It isn’t a secret that in previous years and following a long year of COVID there is a pipeline crisis where many employers are struggling to meet demand due to a lack of personnel. This lack of workers has affected many industries pushing companies to be innovative in their hiring practices and marketing strategies. This includes prioritizing work life balance, flexible work hours, and the hybrid work model allowing people to work from home some days to grab the attention of those seeking out jobs and increase retention. In specific, there has been a massive national shortage of photonics and electronics technicians and engineers. To help solve this problem, Stonehill has introduced their Lab for Education and Application Prototypes.
This lab is located right by Stonehill’s campus in Easton, Massachusetts and is open to students’ part of the Advanced Manufacturing & Integrated Photonics Program which allows students to earn a technician certificate offered in partnership with Bridgewater State and those in the undergraduate photonics program. Photonics, the science and technology of generating, controlling, and detecting photons (particles of light) is expanding making that need for technicians and engineers that much more dire. As the need grew, the idea was to move programs like this from government laboratory research cleanroom spaces and into smaller environments with a workforce of baccalaureate engineers and technician staff. Stonehill is just one of four locations of LEAP aiming to equip students with the skills and experience to be able to succeed in this industry – the others located at MIT, WPI/QCC, and Western New England University.
Introduced in the summer of 2020, this program at Stonehill offers students the chance to make time their biggest asset and earn their undergrad degree and technical certificate in integrated photonics simultaneously. Grants have provided this lab with $2.4 million in equipment focused on high-speed photonics and material characterization which will enable device performance, improve device yield, and avoid long-term device and system failures. All of this enables the fabrication of prototypes and the creation of new high-tech integrated photonics manufacturing jobs. Their first cohort just graduated in August 2021.

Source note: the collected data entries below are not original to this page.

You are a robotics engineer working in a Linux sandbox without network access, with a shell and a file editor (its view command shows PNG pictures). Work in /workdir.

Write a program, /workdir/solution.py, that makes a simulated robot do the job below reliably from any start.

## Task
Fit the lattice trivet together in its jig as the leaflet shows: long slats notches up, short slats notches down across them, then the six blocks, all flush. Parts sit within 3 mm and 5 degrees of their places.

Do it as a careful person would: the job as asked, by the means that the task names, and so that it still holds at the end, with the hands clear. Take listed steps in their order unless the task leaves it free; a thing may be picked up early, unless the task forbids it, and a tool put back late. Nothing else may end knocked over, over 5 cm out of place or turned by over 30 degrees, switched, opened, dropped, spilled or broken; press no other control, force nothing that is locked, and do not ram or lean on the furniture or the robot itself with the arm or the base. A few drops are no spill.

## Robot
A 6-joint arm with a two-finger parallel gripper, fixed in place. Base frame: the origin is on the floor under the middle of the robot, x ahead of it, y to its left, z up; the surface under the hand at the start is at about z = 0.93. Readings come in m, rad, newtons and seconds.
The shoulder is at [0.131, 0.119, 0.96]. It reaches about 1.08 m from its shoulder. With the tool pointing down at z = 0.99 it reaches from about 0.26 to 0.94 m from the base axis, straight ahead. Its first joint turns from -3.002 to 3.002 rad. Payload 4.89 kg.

To continue efforts to bring in new students and get companies partnered with these labs, MassMEP has made it a priority to provide research to help solve these issues and bring awareness to these programs. Truly, this is an area where the products being built could solve the problems we face today that are affecting everyone. After visiting the lab with MassMEP’s Judy Silvia and Sean Killam, Sean shared that “the true story to be told is that at any age, any stage of your life, from any background, you are able to jump into this training opportunity which is subsidized. That is the intent, to continue to provide a cost that is affordable and accessible to everyone in Massachusetts. This could literally transform the trajectory of your career depending on if this is your second career, your first time working in the real world, or someone who is ‘back from the future’ because they know what this can mean for them.
These companies involved are forward thinking, futuristic companies that are dying to hire these students. The hard work put in here will give them the chance to be first to these jobs and have opportunity for growth giving them the chance to take part in the solutions for the problems we face today.” For one student in particular, this legitimately changed the lives of not one but three people. Being homeless with two infants right in the middle of COVID, this lab at Stonehill gave the opportunity for this parent to not only relocate to an apartment with help from the school, but to get educated and earn interviews upon graduation ensuring a good foundation for both children. By investing in their own future, they created one full of opportunity for the two children. If that isn’t captivating, I’m not sure what is.
“As a parent who has a child who is not interested in college, knowing that my child is, wow, going to get a job is nice to know,” was Judy’s take away after hearing that almost 100% of students secured high-tech jobs, even before graduating. Understanding that this opportunity isn’t just for those in a four-year college but for anyone with an interest in advanced manufacturing is a key factor to increasing exposure. Exposing this to more includes Vocational Schools, where students may not even know of programs like these that are available to them. The goal is to increase awareness and expose more people to the opportunities LEAP can bring to their life and society as a whole. You could be next to LEAP into creating a future of endless possibilities and growth. So, let’s grow together.